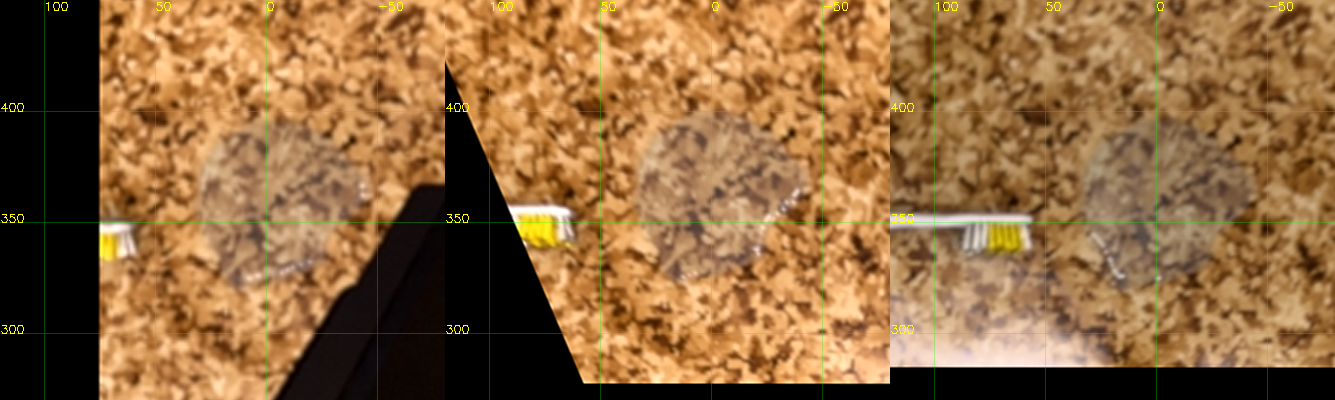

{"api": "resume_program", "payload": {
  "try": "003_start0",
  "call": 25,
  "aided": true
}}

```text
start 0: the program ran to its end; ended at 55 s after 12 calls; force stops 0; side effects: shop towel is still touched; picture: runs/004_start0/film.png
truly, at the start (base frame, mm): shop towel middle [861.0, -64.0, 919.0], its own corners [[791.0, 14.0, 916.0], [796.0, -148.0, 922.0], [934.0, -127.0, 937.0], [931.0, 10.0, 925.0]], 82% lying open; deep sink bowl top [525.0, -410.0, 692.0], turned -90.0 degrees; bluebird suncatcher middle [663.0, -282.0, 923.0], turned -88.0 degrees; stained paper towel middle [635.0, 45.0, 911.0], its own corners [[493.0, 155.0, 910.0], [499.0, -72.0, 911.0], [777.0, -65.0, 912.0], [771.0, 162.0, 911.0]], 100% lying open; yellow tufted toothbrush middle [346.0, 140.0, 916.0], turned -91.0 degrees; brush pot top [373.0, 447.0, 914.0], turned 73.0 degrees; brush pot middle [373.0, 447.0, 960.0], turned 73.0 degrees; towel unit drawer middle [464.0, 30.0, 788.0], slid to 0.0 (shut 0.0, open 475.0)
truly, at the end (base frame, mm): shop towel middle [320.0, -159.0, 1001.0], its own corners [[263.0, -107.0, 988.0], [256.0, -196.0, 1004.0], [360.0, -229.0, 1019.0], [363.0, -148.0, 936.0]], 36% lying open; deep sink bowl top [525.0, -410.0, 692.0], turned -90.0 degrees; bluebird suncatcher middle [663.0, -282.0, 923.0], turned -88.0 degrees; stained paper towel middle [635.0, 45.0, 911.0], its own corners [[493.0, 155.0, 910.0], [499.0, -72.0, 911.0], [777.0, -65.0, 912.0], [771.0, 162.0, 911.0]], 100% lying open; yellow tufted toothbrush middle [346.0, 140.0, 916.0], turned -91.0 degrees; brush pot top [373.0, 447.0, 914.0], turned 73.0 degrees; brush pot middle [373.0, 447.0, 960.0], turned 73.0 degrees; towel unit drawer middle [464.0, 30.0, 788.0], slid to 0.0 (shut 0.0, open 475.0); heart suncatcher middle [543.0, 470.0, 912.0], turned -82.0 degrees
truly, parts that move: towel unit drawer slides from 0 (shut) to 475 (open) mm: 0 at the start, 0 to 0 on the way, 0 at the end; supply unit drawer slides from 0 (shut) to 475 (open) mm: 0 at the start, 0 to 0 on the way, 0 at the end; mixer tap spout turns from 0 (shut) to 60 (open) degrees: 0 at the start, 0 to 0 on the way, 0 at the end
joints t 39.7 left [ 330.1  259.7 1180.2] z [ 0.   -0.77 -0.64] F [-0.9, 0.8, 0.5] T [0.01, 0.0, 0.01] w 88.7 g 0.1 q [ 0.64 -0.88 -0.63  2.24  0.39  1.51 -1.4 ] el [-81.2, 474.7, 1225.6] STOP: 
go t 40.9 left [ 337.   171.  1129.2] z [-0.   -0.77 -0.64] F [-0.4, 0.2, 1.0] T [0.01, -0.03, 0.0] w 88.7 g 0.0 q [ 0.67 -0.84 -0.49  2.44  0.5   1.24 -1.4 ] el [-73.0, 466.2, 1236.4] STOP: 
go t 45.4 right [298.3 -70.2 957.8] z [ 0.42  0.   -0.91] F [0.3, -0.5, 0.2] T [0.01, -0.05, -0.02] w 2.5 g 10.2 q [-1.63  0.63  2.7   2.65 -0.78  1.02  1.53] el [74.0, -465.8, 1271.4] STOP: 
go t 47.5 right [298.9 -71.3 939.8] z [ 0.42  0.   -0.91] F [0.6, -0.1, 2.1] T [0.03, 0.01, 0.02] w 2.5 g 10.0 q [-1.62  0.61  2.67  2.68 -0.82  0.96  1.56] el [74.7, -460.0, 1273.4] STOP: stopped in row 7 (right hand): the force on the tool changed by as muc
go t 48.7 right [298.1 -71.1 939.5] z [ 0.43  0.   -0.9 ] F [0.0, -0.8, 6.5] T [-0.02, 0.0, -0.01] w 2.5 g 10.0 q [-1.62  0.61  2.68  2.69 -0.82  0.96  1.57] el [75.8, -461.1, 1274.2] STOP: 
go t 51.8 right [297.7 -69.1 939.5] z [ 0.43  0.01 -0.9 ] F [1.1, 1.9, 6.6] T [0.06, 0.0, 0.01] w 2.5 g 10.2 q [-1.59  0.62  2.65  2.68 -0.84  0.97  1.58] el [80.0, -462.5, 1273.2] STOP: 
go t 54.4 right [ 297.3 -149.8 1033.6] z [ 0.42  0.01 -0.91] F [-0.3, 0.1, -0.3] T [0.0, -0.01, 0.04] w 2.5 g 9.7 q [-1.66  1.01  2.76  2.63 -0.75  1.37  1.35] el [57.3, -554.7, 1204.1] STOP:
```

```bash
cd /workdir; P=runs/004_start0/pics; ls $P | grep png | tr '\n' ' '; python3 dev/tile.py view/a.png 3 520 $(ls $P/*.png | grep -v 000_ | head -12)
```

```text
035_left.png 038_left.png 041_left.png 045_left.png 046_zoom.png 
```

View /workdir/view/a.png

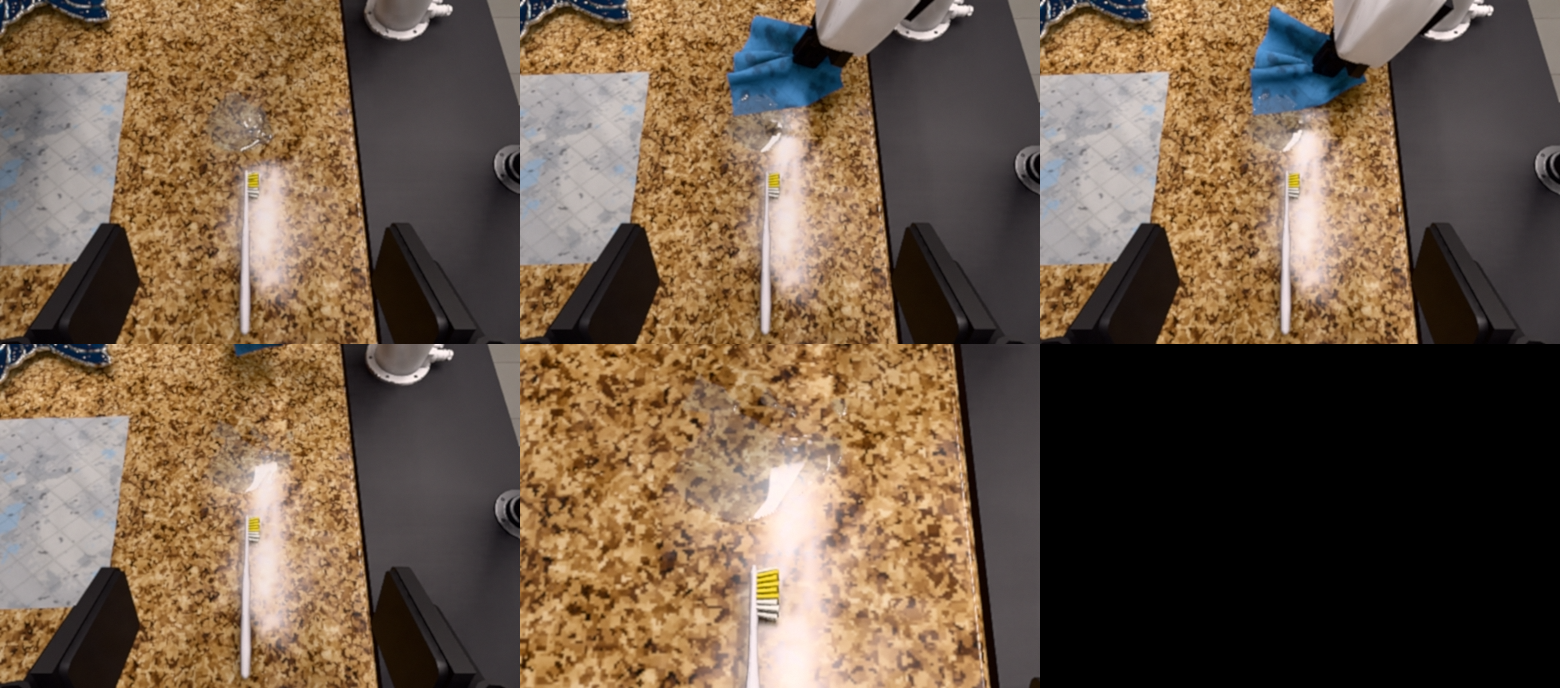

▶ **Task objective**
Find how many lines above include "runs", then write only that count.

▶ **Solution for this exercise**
2